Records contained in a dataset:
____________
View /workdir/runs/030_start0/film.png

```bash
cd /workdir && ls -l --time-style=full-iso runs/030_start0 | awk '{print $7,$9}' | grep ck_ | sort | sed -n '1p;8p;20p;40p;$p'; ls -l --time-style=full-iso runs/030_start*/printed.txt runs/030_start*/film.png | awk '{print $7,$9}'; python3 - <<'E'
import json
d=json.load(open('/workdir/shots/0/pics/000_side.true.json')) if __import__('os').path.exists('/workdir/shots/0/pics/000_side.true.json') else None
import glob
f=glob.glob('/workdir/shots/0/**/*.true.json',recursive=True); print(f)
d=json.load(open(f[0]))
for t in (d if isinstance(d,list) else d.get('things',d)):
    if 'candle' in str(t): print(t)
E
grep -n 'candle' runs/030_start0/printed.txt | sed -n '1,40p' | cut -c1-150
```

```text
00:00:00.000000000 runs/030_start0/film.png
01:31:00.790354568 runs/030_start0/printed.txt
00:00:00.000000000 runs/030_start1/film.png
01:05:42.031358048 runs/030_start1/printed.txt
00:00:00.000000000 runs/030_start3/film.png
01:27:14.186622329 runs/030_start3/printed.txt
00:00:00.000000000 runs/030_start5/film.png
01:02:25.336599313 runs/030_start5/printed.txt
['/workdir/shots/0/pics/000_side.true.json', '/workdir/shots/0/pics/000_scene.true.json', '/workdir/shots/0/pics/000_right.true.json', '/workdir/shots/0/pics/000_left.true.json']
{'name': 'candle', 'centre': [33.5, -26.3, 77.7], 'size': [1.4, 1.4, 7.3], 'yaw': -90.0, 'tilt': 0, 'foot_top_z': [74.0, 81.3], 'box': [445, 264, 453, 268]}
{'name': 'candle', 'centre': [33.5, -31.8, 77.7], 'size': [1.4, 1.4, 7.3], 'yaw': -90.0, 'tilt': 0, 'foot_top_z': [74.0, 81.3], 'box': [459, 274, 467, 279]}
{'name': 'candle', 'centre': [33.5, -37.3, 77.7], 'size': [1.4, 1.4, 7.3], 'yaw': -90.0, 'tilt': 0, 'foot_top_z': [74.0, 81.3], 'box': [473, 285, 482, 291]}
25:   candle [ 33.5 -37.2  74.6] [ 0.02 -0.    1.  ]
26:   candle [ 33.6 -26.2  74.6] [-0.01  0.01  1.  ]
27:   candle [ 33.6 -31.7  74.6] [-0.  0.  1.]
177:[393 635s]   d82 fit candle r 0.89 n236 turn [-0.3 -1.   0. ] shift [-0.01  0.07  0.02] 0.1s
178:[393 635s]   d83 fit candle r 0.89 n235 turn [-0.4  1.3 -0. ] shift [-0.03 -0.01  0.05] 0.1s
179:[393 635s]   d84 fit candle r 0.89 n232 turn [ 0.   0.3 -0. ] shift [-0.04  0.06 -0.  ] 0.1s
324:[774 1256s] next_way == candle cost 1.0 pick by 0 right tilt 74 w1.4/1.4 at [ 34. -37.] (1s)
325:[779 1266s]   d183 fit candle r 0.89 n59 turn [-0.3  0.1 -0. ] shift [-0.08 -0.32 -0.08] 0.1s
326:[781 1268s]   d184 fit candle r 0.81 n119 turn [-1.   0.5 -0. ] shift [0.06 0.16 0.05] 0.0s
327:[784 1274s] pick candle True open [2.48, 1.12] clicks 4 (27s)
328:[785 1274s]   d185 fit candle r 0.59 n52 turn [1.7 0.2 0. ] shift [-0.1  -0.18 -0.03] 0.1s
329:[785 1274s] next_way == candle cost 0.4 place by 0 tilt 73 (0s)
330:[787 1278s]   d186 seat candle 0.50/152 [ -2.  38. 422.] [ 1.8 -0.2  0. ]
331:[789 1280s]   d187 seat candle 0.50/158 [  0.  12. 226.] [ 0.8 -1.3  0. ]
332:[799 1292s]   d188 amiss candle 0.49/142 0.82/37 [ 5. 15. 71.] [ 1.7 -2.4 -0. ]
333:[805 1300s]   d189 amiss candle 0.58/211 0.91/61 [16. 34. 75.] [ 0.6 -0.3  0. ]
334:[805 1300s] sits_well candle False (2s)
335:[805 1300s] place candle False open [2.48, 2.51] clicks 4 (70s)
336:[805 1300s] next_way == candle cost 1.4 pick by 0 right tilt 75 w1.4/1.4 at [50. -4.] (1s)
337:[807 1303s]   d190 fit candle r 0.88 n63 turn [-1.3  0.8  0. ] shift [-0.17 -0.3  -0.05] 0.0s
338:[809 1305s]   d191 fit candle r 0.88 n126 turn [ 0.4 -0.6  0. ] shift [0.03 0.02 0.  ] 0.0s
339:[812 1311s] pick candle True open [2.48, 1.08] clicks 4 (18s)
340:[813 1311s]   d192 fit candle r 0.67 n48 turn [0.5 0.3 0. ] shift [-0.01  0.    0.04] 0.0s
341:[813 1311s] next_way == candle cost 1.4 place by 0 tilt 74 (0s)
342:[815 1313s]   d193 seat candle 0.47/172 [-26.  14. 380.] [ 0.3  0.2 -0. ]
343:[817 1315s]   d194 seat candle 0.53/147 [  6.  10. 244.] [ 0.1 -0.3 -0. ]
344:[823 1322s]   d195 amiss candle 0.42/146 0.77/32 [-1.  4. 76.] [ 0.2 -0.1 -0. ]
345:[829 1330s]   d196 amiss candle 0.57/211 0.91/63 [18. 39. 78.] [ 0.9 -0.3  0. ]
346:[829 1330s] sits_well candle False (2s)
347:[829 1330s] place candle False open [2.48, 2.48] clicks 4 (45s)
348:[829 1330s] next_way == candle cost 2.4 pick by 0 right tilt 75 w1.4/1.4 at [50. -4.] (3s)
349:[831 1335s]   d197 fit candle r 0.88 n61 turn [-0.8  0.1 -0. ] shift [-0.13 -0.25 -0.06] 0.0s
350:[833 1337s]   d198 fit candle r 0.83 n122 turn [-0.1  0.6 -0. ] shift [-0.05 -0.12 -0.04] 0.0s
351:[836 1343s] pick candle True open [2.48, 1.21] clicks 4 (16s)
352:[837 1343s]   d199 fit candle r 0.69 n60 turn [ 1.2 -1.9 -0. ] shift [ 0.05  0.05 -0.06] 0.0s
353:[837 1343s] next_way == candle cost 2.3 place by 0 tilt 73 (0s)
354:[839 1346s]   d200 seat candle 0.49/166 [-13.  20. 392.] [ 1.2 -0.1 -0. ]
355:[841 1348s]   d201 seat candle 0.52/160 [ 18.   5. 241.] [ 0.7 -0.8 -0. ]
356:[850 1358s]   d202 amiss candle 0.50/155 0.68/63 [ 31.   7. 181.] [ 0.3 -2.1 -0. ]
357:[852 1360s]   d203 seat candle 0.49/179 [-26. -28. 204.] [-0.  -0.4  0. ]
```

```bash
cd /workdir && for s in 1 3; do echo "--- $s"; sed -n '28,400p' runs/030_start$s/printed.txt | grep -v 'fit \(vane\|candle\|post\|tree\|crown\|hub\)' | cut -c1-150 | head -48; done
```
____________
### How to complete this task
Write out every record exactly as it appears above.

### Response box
View /workdir/runs/030_start0/film.png

```bash
cd /workdir && ls -l --time-style=full-iso runs/030_start0 | awk '{print $7,$9}' | grep ck_ | sort | sed -n '1p;8p;20p;40p;$p'; ls -l --time-style=full-iso runs/030_start*/printed.txt runs/030_start*/film.png | awk '{print $7,$9}'; python3 - <<'E'
import json
d=json.load(open('/workdir/shots/0/pics/000_side.true.json')) if __import__('os').path.exists('/workdir/shots/0/pics/000_side.true.json') else None
import glob
f=glob.glob('/workdir/shots/0/**/*.true.json',recursive=True); print(f)
d=json.load(open(f[0]))
for t in (d if isinstance(d,list) else d.get('things',d)):
    if 'candle' in str(t): print(t)
E
grep -n 'candle' runs/030_start0/printed.txt | sed -n '1,40p' | cut -c1-150
```

```text
00:00:00.000000000 runs/030_start0/film.png
01:31:00.790354568 runs/030_start0/printed.txt
00:00:00.000000000 runs/030_start1/film.png
01:05:42.031358048 runs/030_start1/printed.txt
00:00:00.000000000 runs/030_start3/film.png
01:27:14.186622329 runs/030_start3/printed.txt
00:00:00.000000000 runs/030_start5/film.png
01:02:25.336599313 runs/030_start5/printed.txt
['/workdir/shots/0/pics/000_side.true.json', '/workdir/shots/0/pics/000_scene.true.json', '/workdir/shots/0/pics/000_right.true.json', '/workdir/shots/0/pics/000_left.true.json']
{'name': 'candle', 'centre': [33.5, -26.3, 77.7], 'size': [1.4, 1.4, 7.3], 'yaw': -90.0, 'tilt': 0, 'foot_top_z': [74.0, 81.3], 'box': [445, 264, 453, 268]}
{'name': 'candle', 'centre': [33.5, -31.8, 77.7], 'size': [1.4, 1.4, 7.3], 'yaw': -90.0, 'tilt': 0, 'foot_top_z': [74.0, 81.3], 'box': [459, 274, 467, 279]}
{'name': 'candle', 'centre': [33.5, -37.3, 77.7], 'size': [1.4, 1.4, 7.3], 'yaw': -90.0, 'tilt': 0, 'foot_top_z': [74.0, 81.3], 'box': [473, 285, 482, 291]}
25:   candle [ 33.5 -37.2  74.6] [ 0.02 -0.    1.  ]
26:   candle [ 33.6 -26.2  74.6] [-0.01  0.01  1.  ]
27:   candle [ 33.6 -31.7  74.6] [-0.  0.  1.]
177:[393 635s]   d82 fit candle r 0.89 n236 turn [-0.3 -1.   0. ] shift [-0.01  0.07  0.02] 0.1s
178:[393 635s]   d83 fit candle r 0.89 n235 turn [-0.4  1.3 -0. ] shift [-0.03 -0.01  0.05] 0.1s
179:[393 635s]   d84 fit candle r 0.89 n232 turn [ 0.   0.3 -0. ] shift [-0.04  0.06 -0.  ] 0.1s
324:[774 1256s] next_way == candle cost 1.0 pick by 0 right tilt 74 w1.4/1.4 at [ 34. -37.] (1s)
325:[779 1266s]   d183 fit candle r 0.89 n59 turn [-0.3  0.1 -0. ] shift [-0.08 -0.32 -0.08] 0.1s
326:[781 1268s]   d184 fit candle r 0.81 n119 turn [-1.   0.5 -0. ] shift [0.06 0.16 0.05] 0.0s
327:[784 1274s] pick candle True open [2.48, 1.12] clicks 4 (27s)
328:[785 1274s]   d185 fit candle r 0.59 n52 turn [1.7 0.2 0. ] shift [-0.1  -0.18 -0.03] 0.1s
329:[785 1274s] next_way == candle cost 0.4 place by 0 tilt 73 (0s)
330:[787 1278s]   d186 seat candle 0.50/152 [ -2.  38. 422.] [ 1.8 -0.2  0. ]
331:[789 1280s]   d187 seat candle 0.50/158 [  0.  12. 226.] [ 0.8 -1.3  0. ]
332:[799 1292s]   d188 amiss candle 0.49/142 0.82/37 [ 5. 15. 71.] [ 1.7 -2.4 -0. ]
333:[805 1300s]   d189 amiss candle 0.58/211 0.91/61 [16. 34. 75.] [ 0.6 -0.3  0. ]
334:[805 1300s] sits_well candle False (2s)
335:[805 1300s] place candle False open [2.48, 2.51] clicks 4 (70s)
336:[805 1300s] next_way == candle cost 1.4 pick by 0 right tilt 75 w1.4/1.4 at [50. -4.] (1s)
337:[807 1303s]   d190 fit candle r 0.88 n63 turn [-1.3  0.8  0. ] shift [-0.17 -0.3  -0.05] 0.0s
338:[809 1305s]   d191 fit candle r 0.88 n126 turn [ 0.4 -0.6  0. ] shift [0.03 0.02 0.  ] 0.0s
339:[812 1311s] pick candle True open [2.48, 1.08] clicks 4 (18s)
340:[813 1311s]   d192 fit candle r 0.67 n48 turn [0.5 0.3 0. ] shift [-0.01  0.    0.04] 0.0s
341:[813 1311s] next_way == candle cost 1.4 place by 0 tilt 74 (0s)
342:[815 1313s]   d193 seat candle 0.47/172 [-26.  14. 380.] [ 0.3  0.2 -0. ]
343:[817 1315s]   d194 seat candle 0.53/147 [  6.  10. 244.] [ 0.1 -0.3 -0. ]
344:[823 1322s]   d195 amiss candle 0.42/146 0.77/32 [-1.  4. 76.] [ 0.2 -0.1 -0. ]
345:[829 1330s]   d196 amiss candle 0.57/211 0.91/63 [18. 39. 78.] [ 0.9 -0.3  0. ]
346:[829 1330s] sits_well candle False (2s)
347:[829 1330s] place candle False open [2.48, 2.48] clicks 4 (45s)
348:[829 1330s] next_way == candle cost 2.4 pick by 0 right tilt 75 w1.4/1.4 at [50. -4.] (3s)
349:[831 1335s]   d197 fit candle r 0.88 n61 turn [-0.8  0.1 -0. ] shift [-0.13 -0.25 -0.06] 0.0s
350:[833 1337s]   d198 fit candle r 0.83 n122 turn [-0.1  0.6 -0. ] shift [-0.05 -0.12 -0.04] 0.0s
351:[836 1343s] pick candle True open [2.48, 1.21] clicks 4 (16s)
352:[837 1343s]   d199 fit candle r 0.69 n60 turn [ 1.2 -1.9 -0. ] shift [ 0.05  0.05 -0.06] 0.0s
353:[837 1343s] next_way == candle cost 2.3 place by 0 tilt 73 (0s)
354:[839 1346s]   d200 seat candle 0.49/166 [-13.  20. 392.] [ 1.2 -0.1 -0. ]
355:[841 1348s]   d201 seat candle 0.52/160 [ 18.   5. 241.] [ 0.7 -0.8 -0. ]
356:[850 1358s]   d202 amiss candle 0.50/155 0.68/63 [ 31.   7. 181.] [ 0.3 -2.1 -0. ]
357:[852 1360s]   d203 seat candle 0.49/179 [-26. -28. 204.] [-0.  -0.4  0. ]
```

```bash
cd /workdir && for s in 1 3; do echo "--- $s"; sed -n '28,400p' runs/030_start$s/printed.txt | grep -v 'fit \(vane\|candle\|post\|tree\|crown\|hub\)' | cut -c1-150 | head -48; done
```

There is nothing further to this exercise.